Bloomberg reported Monday that although it’s been eight months since S&P cut the French down to size, creditwise, investors have paid little or no attention and instead have been eager to invest in the country’s debt, driving yields down with their enthusiasm.

Standard & Poor’s downgraded France to AA+ from AAA back in January, along with rate cuts to eight other eurozone countries. The ratings agency cited the failure of policymakers to control the debt crisis in Europe and added that some countries’ refinancing costs could stay high.

But that has not been the case. France’s yields on 10-year bonds have dropped faster than the yields on either Bunds or Treasuries, and its 1.07 trillion euros ($1.4 trillion) in debt maturing in a year or more has gained 7.4%. That’s more than double the returns for the rest of the global government bond market, and even tops Britain, Germany and Australia.

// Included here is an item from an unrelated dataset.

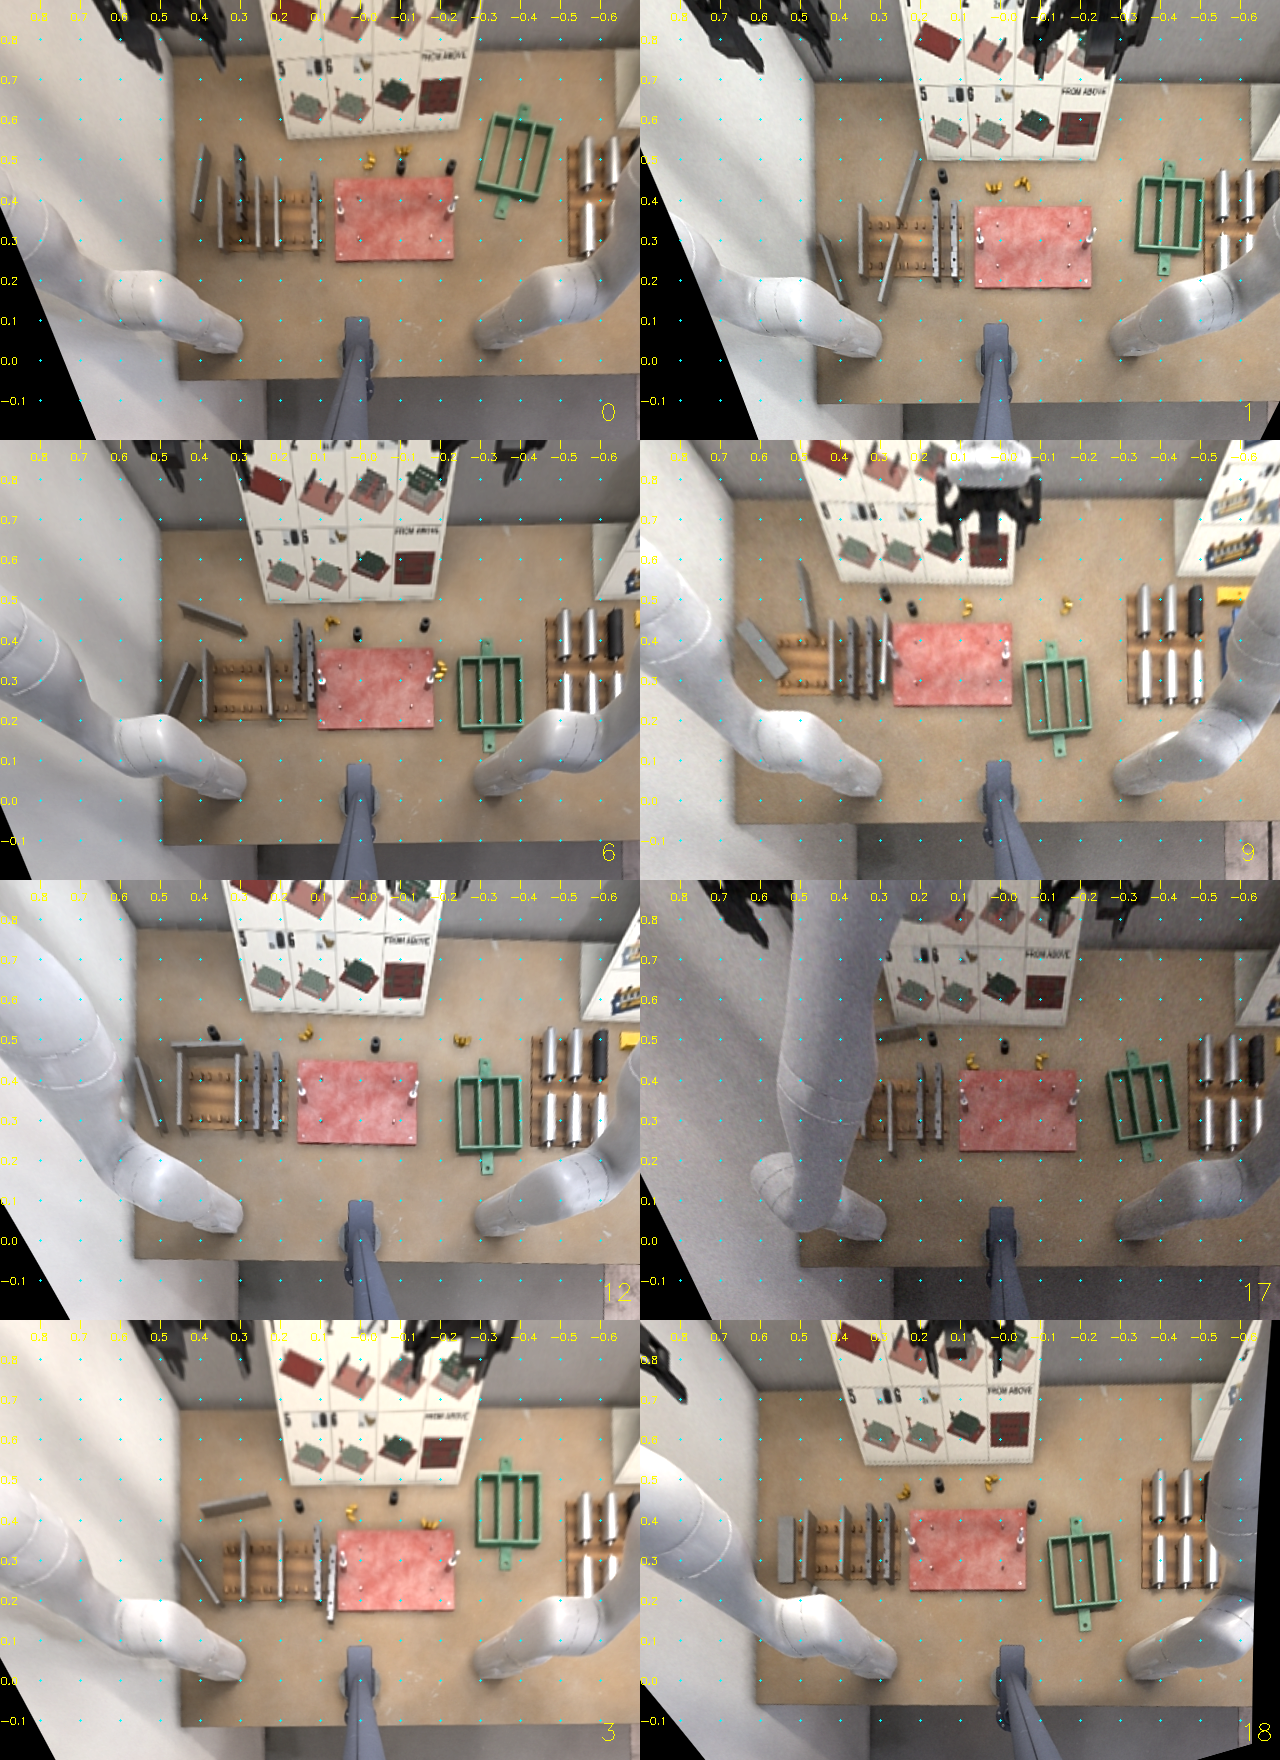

France isn’t the only one, either. The U.S. lost its AAA credit rating after the budget standoff in 2011, but its borrowing rates instead of soaring have plummeted. Bloomberg data show that government bonds react about half the time in the opposite way to what was expected, rendering such ratings, if not moot, at least questionable.

“Ratings companies are losing credibility,” said Shinji Kunibe in the report. Kunibe, chief portfolio manager for fixed-income investment in Tokyo at Nissay Asset Management Corp., which oversees the equivalent of $66 billion, was quoted saying, “Nations like France that are rated AA are regarded as totally safe.”

President Francois Hollande isn’t resting on his laurels, however. He said in the report, “The state borrows on the market at rates that are historically low. I’m proud that France is among countries that has the capacity to borrow at such low rates, but we can’t just bank on this situation.” The cost of France’s debt service, nonetheless, has fallen; this year such payments will total 47.4 billion euros, instead of the estimate made by the Finance Ministry in September of last year that they would reach 48.8 billion euros.